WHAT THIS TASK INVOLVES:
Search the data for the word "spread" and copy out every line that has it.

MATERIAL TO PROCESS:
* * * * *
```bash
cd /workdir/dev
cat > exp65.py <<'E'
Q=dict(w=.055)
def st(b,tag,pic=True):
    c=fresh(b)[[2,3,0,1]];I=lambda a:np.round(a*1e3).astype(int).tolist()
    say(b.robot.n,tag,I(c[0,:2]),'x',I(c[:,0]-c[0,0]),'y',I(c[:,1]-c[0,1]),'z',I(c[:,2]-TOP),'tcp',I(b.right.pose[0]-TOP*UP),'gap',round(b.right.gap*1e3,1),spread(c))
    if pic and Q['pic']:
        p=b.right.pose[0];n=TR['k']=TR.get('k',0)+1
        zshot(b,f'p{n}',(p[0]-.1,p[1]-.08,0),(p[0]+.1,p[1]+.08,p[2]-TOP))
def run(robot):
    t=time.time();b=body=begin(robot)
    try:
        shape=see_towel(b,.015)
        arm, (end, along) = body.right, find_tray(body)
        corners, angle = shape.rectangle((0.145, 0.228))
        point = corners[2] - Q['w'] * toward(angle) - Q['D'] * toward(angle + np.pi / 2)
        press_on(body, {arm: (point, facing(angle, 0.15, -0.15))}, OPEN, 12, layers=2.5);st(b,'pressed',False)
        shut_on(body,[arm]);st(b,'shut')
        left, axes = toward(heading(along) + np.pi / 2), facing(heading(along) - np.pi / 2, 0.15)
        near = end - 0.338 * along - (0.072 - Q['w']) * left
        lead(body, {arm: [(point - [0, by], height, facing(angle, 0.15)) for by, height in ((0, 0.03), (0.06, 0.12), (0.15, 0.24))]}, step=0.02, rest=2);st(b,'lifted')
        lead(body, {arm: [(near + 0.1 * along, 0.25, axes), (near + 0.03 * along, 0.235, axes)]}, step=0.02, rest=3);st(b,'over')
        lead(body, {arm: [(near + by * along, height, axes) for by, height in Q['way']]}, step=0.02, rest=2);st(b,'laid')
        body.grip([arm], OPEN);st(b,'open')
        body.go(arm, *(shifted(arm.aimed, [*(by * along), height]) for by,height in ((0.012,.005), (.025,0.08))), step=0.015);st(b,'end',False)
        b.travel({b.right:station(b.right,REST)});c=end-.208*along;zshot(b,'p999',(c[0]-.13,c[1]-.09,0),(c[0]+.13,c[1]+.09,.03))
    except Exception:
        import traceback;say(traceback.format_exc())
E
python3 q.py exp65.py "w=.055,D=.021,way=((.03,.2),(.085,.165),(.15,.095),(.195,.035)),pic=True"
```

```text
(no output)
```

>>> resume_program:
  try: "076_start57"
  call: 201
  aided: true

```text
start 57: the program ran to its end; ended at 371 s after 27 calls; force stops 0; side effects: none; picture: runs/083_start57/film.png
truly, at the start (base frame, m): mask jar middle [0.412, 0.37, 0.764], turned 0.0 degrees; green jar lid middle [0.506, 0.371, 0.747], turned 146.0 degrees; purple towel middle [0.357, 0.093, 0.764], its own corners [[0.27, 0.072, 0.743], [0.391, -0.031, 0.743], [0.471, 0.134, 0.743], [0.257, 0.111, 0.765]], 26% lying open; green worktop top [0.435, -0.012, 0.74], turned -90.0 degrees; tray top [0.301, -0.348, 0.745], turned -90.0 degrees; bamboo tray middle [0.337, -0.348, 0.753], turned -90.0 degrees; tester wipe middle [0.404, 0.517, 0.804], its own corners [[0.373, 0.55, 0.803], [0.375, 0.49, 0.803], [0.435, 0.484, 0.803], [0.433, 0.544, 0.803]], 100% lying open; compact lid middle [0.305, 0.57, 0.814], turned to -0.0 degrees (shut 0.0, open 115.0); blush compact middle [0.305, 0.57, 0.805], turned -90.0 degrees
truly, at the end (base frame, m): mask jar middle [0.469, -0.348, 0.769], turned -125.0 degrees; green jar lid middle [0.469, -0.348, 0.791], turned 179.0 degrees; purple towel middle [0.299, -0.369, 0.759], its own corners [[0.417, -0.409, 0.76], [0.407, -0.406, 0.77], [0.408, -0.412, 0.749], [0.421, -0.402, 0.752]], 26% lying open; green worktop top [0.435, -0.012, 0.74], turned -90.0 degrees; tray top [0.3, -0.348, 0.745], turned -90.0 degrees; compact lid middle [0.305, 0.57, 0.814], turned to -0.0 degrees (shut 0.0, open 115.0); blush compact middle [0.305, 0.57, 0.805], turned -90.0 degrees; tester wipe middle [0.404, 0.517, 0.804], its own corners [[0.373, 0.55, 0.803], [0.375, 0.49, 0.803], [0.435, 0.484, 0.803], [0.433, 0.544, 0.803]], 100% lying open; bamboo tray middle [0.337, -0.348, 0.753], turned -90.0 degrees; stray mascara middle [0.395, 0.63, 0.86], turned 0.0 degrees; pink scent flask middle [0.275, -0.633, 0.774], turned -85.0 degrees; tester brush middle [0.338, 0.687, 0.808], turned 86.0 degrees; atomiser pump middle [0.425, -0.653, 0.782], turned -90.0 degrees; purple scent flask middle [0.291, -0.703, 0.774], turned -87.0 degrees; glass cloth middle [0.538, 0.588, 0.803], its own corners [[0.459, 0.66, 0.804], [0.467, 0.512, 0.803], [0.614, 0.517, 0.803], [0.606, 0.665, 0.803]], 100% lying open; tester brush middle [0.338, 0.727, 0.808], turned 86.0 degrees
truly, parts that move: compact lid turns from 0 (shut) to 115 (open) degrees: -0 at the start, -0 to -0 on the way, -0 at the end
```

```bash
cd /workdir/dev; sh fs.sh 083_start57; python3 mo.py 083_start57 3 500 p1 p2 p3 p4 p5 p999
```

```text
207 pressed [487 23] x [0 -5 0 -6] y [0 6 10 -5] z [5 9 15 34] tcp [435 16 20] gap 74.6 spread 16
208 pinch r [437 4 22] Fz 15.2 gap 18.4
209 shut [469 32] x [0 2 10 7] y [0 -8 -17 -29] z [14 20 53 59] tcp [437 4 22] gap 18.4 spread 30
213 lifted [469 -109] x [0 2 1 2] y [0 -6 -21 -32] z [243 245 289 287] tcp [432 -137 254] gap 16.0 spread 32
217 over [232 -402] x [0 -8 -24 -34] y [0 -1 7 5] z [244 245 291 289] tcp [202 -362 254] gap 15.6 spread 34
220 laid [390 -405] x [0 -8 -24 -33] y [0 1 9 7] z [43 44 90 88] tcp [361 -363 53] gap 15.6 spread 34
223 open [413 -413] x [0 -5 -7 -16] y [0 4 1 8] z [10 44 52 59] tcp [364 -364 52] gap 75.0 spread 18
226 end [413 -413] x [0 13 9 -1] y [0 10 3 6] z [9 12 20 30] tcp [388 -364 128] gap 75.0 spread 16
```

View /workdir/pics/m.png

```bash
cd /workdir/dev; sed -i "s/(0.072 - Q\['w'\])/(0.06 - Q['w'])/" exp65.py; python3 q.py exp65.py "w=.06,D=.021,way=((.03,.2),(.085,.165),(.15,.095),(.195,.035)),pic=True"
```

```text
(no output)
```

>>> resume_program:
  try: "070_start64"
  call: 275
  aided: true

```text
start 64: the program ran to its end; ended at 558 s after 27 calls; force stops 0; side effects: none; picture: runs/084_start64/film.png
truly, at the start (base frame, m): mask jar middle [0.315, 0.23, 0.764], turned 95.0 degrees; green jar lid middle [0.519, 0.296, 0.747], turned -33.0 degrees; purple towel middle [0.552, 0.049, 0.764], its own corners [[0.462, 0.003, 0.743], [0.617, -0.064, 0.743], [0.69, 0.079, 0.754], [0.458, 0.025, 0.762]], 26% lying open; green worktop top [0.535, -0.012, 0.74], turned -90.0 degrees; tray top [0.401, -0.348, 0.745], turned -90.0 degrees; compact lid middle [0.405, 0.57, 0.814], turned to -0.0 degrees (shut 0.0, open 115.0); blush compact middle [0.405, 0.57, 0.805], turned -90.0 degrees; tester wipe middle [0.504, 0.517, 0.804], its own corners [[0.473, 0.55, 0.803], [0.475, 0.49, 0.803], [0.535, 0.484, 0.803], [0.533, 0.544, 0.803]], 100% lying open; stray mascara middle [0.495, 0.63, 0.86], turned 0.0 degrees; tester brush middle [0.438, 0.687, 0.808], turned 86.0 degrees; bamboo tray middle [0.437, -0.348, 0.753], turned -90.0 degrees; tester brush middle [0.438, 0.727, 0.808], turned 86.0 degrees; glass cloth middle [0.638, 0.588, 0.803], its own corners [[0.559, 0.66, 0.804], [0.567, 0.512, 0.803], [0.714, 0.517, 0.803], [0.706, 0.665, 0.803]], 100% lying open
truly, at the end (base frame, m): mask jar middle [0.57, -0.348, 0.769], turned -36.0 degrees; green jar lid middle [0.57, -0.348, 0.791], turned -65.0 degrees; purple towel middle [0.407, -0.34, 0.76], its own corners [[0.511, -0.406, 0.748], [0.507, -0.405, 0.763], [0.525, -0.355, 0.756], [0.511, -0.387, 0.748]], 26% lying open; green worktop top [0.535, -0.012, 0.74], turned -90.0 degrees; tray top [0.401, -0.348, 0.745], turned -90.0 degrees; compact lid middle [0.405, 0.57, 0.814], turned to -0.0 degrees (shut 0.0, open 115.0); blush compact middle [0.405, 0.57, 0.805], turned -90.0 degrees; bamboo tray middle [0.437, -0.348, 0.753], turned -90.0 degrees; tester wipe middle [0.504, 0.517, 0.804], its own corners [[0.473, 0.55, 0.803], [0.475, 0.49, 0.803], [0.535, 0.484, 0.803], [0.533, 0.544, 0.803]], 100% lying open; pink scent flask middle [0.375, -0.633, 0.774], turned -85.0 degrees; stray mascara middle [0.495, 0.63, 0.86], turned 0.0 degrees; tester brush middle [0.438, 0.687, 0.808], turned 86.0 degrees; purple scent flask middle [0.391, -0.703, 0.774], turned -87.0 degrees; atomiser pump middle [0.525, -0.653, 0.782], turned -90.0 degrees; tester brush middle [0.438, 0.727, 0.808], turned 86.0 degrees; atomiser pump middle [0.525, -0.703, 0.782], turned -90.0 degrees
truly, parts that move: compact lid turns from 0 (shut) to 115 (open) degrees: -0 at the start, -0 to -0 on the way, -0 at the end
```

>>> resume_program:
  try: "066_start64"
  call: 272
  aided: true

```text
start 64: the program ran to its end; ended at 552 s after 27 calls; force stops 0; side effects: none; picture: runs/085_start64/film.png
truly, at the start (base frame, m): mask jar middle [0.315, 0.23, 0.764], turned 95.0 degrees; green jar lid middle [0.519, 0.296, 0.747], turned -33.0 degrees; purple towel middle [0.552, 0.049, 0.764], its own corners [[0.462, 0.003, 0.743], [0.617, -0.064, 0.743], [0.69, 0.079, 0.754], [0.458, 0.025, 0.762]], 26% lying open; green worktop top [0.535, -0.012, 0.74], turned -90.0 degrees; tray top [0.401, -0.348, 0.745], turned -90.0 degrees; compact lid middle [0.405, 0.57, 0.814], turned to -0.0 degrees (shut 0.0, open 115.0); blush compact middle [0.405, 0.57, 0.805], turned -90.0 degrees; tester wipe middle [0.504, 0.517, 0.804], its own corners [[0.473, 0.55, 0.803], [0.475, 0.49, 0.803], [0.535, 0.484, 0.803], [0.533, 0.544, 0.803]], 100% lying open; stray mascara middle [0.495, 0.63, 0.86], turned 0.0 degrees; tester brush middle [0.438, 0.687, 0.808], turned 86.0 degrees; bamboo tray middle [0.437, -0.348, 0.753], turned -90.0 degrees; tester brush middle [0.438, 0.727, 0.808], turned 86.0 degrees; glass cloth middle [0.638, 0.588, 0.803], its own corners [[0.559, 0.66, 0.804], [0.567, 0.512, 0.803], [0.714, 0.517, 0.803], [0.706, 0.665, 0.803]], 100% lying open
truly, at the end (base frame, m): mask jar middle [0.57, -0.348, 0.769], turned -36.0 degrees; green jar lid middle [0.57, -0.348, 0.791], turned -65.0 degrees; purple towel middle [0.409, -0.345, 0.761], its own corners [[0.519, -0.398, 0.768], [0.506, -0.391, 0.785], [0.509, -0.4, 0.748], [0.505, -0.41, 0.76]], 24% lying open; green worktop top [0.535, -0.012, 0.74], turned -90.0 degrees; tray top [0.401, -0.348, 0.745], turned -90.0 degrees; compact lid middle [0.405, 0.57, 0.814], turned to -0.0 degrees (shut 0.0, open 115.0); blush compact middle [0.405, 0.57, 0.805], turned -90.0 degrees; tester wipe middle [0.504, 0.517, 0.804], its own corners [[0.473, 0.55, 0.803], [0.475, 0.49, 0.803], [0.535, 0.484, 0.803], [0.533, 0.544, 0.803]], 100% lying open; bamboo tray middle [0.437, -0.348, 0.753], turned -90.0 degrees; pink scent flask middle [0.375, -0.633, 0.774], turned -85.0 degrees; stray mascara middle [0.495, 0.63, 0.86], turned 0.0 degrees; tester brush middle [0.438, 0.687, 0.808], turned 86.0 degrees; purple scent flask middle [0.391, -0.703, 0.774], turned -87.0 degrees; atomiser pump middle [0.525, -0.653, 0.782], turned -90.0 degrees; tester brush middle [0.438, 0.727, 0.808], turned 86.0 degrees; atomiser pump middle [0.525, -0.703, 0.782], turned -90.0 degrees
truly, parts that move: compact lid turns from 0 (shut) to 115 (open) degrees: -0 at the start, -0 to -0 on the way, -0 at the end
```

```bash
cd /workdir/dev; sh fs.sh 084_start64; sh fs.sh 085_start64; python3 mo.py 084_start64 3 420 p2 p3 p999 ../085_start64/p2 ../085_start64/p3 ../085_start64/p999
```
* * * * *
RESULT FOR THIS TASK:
    say(b.robot.n,tag,I(c[0,:2]),'x',I(c[:,0]-c[0,0]),'y',I(c[:,1]-c[0,1]),'z',I(c[:,2]-TOP),'tcp',I(b.right.pose[0]-TOP*UP),'gap',round(b.right.gap*1e3,1),spread(c))
207 pressed [487 23] x [0 -5 0 -6] y [0 6 10 -5] z [5 9 15 34] tcp [435 16 20] gap 74.6 spread 16
209 shut [469 32] x [0 2 10 7] y [0 -8 -17 -29] z [14 20 53 59] tcp [437 4 22] gap 18.4 spread 30
213 lifted [469 -109] x [0 2 1 2] y [0 -6 -21 -32] z [243 245 289 287] tcp [432 -137 254] gap 16.0 spread 32
217 over [232 -402] x [0 -8 -24 -34] y [0 -1 7 5] z [244 245 291 289] tcp [202 -362 254] gap 15.6 spread 34
220 laid [390 -405] x [0 -8 -24 -33] y [0 1 9 7] z [43 44 90 88] tcp [361 -363 53] gap 15.6 spread 34
223 open [413 -413] x [0 -5 -7 -16] y [0 4 1 8] z [10 44 52 59] tcp [364 -364 52] gap 75.0 spread 18
226 end [413 -413] x [0 13 9 -1] y [0 10 3 6] z [9 12 20 30] tcp [388 -364 128] gap 75.0 spread 16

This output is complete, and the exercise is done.